= Mary Emma Ebsworth =

English dramatist (1794–1881)

Mary Emma Ebsworth (2 September 1794 - 13 October 1881) was an English dramatist.

==Life==
Ebsworth was born in London. Her mother, Mary Bailey, was said to be the "daughter of Joseph Grimaldi's landlady" and she taught her French as she has been educated in a French convent. Her father was the entertainer Robert Fairbrother, member of the Glovers' Company, and in later years a fencing-master. Her father was a friend of Richard Brinsley Sheridan, and though he had lost several thousand pounds by him would never permit one word to be spoken against him. He was also the schoolmate and lifelong friend of Mrs. Jordan; great efforts were made to induce him to surrender her letters, many from the Duke of Clarence; but he refused any bribe, and himself destroyed all his papers, lest his descendants might be tempted.
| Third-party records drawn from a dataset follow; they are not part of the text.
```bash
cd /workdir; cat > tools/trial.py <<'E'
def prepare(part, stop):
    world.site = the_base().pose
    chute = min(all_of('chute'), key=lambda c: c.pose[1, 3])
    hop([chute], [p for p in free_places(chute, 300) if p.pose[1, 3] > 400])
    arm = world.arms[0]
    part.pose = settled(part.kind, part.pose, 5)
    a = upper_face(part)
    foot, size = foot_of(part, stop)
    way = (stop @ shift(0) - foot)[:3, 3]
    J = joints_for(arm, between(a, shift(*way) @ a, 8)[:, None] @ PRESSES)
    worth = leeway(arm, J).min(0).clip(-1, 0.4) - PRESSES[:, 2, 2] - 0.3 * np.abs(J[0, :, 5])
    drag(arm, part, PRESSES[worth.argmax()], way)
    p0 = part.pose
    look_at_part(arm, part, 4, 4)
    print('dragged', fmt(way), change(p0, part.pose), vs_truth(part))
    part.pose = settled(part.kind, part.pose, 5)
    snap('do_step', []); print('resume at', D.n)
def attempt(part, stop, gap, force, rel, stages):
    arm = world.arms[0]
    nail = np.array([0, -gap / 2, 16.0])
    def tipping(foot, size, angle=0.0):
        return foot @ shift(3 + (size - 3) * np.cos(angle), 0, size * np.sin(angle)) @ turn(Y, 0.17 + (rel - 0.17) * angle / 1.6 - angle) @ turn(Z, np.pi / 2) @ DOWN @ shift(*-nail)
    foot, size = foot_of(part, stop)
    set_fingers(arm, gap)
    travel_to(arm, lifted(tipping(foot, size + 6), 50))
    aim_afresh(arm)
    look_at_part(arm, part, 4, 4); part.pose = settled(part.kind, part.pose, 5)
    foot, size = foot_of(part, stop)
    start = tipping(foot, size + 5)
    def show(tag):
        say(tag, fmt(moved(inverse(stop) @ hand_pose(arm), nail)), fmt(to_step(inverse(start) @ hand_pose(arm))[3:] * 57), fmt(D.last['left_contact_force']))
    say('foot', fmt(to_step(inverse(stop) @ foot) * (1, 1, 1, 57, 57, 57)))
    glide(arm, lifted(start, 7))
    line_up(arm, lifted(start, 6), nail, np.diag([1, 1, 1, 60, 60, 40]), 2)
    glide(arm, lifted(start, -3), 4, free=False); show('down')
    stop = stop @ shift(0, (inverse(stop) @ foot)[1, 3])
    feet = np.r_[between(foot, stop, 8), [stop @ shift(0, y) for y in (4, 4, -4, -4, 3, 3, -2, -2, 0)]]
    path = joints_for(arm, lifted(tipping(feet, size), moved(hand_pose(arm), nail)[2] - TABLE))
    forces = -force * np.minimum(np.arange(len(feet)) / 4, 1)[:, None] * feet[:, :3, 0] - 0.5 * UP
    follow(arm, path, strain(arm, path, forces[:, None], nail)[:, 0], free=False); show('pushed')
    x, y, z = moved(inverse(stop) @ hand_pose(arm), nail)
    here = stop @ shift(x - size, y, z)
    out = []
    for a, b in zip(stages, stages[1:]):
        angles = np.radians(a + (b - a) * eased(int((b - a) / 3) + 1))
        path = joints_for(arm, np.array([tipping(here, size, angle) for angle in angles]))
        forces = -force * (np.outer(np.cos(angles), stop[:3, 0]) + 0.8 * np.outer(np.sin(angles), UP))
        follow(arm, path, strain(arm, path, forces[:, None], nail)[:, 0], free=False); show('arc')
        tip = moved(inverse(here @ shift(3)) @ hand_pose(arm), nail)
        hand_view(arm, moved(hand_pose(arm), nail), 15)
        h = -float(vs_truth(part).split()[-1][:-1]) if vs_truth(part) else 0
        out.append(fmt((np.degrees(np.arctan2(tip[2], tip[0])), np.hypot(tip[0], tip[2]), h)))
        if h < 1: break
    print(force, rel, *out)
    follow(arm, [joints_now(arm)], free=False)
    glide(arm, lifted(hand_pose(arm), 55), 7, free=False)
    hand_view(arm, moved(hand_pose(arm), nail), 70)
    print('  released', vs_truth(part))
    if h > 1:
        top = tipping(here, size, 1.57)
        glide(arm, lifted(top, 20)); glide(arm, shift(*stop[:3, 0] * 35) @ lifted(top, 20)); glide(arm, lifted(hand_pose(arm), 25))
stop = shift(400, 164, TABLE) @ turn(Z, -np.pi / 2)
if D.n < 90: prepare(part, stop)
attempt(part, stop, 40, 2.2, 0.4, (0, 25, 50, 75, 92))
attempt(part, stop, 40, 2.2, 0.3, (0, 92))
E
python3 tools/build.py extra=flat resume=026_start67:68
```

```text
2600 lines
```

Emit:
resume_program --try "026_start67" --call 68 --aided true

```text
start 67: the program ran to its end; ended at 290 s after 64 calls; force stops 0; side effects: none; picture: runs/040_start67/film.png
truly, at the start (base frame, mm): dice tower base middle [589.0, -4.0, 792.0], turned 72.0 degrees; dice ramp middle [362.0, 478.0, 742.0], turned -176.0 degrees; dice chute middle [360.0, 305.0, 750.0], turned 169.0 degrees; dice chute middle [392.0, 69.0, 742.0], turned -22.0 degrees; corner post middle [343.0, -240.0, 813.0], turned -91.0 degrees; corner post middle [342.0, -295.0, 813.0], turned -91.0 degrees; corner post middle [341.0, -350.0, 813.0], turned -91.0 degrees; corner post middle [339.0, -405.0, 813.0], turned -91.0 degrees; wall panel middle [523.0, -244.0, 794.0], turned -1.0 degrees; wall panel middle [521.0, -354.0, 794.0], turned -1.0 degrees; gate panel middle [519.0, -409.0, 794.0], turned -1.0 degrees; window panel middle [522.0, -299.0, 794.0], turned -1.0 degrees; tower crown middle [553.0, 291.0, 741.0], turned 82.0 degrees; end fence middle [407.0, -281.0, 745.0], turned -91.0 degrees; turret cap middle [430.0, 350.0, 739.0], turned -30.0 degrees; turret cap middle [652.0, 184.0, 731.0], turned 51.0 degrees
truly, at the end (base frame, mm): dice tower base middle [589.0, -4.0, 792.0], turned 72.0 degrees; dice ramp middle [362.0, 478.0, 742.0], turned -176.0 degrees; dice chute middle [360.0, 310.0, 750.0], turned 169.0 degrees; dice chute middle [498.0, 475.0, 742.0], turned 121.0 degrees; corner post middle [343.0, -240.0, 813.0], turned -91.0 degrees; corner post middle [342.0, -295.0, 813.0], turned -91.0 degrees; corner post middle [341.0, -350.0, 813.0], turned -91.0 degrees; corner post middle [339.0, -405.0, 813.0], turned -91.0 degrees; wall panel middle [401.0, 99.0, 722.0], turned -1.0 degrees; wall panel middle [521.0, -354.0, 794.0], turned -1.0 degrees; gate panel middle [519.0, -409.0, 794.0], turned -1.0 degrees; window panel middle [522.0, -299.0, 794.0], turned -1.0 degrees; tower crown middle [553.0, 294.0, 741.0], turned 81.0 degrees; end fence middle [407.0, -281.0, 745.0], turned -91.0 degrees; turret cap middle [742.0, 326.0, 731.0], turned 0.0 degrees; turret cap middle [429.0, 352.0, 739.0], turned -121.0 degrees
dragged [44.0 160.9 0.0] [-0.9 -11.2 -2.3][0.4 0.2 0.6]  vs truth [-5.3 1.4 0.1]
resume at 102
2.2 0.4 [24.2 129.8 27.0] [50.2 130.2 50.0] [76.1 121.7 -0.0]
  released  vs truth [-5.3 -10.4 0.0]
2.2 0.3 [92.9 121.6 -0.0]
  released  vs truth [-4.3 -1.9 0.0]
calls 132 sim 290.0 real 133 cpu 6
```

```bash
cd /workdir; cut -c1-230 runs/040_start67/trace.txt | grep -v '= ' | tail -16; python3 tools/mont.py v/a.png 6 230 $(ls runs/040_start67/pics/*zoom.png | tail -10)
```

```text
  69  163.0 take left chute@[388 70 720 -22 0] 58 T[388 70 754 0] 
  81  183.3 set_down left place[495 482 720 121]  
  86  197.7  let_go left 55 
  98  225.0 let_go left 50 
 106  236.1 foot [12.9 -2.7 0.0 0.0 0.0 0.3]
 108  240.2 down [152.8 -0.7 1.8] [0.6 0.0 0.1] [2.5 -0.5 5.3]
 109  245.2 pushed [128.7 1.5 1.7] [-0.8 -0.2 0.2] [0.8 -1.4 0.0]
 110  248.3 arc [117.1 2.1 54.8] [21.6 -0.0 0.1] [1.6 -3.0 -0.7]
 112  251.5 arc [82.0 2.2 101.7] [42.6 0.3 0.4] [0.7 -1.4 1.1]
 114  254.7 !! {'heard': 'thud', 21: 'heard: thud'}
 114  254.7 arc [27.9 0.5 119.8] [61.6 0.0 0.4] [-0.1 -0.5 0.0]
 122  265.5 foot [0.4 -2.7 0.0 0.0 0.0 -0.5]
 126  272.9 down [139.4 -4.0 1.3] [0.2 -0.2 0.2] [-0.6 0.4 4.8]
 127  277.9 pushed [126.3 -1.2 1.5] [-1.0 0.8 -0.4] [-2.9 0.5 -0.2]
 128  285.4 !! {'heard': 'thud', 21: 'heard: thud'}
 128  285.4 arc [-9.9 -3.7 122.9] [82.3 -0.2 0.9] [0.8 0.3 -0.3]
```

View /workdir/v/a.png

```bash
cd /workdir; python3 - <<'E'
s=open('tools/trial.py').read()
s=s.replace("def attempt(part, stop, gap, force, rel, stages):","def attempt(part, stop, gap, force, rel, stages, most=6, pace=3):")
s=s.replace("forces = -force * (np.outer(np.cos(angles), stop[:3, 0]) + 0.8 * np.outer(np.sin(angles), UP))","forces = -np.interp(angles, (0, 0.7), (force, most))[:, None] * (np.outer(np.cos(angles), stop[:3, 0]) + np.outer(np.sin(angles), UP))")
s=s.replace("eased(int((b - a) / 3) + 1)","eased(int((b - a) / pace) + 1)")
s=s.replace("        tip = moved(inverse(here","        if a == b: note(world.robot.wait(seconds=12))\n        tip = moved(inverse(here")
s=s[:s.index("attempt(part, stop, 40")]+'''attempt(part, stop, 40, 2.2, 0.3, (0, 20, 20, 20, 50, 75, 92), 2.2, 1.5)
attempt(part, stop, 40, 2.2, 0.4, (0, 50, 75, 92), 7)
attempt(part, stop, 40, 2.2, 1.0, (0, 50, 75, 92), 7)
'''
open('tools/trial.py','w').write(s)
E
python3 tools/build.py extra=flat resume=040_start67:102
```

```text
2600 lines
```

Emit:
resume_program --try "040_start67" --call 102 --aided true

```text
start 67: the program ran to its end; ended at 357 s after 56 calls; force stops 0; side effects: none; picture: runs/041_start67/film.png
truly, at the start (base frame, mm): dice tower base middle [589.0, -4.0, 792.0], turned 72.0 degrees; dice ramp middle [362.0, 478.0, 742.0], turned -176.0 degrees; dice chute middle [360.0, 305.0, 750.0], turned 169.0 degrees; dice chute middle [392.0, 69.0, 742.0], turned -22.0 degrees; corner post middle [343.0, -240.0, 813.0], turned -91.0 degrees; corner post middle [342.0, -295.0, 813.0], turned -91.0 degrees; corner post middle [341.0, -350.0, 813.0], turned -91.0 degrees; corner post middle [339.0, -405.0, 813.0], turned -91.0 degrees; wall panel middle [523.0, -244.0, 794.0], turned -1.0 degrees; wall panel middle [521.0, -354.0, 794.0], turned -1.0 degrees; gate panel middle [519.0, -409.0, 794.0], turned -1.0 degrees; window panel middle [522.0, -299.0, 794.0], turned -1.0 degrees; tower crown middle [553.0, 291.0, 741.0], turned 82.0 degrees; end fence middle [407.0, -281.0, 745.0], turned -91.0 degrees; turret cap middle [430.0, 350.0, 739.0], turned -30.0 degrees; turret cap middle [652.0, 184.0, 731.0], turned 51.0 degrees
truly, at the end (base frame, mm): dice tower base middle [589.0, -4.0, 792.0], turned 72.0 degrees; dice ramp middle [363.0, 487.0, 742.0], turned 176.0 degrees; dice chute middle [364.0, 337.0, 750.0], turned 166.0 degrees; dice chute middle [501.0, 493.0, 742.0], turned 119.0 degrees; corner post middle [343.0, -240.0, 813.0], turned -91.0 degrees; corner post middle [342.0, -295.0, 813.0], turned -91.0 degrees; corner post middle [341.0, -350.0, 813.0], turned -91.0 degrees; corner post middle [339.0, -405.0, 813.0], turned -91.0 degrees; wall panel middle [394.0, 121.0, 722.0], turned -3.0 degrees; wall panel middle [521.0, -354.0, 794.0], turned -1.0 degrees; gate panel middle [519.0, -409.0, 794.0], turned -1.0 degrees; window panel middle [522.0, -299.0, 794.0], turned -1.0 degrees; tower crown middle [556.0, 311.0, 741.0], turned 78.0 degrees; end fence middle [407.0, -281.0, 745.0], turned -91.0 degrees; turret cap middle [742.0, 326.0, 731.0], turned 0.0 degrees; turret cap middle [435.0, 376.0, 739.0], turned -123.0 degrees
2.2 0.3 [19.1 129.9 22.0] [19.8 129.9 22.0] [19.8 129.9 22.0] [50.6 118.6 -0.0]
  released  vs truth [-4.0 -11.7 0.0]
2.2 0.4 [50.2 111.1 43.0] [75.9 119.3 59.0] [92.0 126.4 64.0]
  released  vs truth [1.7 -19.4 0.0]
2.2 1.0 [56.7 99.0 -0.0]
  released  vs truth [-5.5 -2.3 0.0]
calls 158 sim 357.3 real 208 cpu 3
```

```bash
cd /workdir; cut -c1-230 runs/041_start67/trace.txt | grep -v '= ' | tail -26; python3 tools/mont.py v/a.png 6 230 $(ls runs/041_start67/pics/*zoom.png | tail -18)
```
Under the signature of 'Sheridonicus' her father wrote for 'Thalia's Tablet, or Melpomene's Memorandum Book,’ of which the first was published on 8 December 1821. Fairbrother married Mary Bailey. One of their sons, Samuel Glover Fairbrother, became a well-known theatrical publisher; another son, Benjamin Smith Fairbrother, who died on 28 August 1878, aged 76, was prompter, stage manager, and treasurer in succession at the chief theatres in London.

==Work==
French was so habitually spoken and read by Mrs. Fairbrother in the early days of her married life that her daughter, Mary Emma, turned to translating books for the publishers, one of these being a romance of 'Masaniello.' On 22 June 1817 she was married to Joseph Ebsworth, and lived at 3 Gray's Walk, Lambeth, where five of their ten children were born, the eldest being Emilie Marguerite, born in 1818, afterwards wife of Samuel H. Cowell, comedian. Before December 1826 she went to Edinburgh. She was closely associated in dramatic composition and translations with her husband; but several of her independent works were published in John Cumberland's acting drama: 'Payable at Sight; or the Chaste Salute,’ acted at the Surrey Theatre, &c.; 'The Two Brothers of Pisa,’ with music by T. Hughes, at the Royal Coburg, printed 1828; 'Ass's Skin;’ and, among many others, perhaps her best work, often acted, 'The Sculptor of Florence.' She was of a most retiring and unselfish nature, loving a private life with the constant care of her children and of her parents, who joined her in Edinburgh. Mrs. Ebsworth survived her husband thirteen years; all but three of her children died before her.

She returned to London in 1879, and died where she lived at 57 Boyson Road, Walworth, Surrey, aged 87; she was buried on the 19th at West Norwood Cemetery.